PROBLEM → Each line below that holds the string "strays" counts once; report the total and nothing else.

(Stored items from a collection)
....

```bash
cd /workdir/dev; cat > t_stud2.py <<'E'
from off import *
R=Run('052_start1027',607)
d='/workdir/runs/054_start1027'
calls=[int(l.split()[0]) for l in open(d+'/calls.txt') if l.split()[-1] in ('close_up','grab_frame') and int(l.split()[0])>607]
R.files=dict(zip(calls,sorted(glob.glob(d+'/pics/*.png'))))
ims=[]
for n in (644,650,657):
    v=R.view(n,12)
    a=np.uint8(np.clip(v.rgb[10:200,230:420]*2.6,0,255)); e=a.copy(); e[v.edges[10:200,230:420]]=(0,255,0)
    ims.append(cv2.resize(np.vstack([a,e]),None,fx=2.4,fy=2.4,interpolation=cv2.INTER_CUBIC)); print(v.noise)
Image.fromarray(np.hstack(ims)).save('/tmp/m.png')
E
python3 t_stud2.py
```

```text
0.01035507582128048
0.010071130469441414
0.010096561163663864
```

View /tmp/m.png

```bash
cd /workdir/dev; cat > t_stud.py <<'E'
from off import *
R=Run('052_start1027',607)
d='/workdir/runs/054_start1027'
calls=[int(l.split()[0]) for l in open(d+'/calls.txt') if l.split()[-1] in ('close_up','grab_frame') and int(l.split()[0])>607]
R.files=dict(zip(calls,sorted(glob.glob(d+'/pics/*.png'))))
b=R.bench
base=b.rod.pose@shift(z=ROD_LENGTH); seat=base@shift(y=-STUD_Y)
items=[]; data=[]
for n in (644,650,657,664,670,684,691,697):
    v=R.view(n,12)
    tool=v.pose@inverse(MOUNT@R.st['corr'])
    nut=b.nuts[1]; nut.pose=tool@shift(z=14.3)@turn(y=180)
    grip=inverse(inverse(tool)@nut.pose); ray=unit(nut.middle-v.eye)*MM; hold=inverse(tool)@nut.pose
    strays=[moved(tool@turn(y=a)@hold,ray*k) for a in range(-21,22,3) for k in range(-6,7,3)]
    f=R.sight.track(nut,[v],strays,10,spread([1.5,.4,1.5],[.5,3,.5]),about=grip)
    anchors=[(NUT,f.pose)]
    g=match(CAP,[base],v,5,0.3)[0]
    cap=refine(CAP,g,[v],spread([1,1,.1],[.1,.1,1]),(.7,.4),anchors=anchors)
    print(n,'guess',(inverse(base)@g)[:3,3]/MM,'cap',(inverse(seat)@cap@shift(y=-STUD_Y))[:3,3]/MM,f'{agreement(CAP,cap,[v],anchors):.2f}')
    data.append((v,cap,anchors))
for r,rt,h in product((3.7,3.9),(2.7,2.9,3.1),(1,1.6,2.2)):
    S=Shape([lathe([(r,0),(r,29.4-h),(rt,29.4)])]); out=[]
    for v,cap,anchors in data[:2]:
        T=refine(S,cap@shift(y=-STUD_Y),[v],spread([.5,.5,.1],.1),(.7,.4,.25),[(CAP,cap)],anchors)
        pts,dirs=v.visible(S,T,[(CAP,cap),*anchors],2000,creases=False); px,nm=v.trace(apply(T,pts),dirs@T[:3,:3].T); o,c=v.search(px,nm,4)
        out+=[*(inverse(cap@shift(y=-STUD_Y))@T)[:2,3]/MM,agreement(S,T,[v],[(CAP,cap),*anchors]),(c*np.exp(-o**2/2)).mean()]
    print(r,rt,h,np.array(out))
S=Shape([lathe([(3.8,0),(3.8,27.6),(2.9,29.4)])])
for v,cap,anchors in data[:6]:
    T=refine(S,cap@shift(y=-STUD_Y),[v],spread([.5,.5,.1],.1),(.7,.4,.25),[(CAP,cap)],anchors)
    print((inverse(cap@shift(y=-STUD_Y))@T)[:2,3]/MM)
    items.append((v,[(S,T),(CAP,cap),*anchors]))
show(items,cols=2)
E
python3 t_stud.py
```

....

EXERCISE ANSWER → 2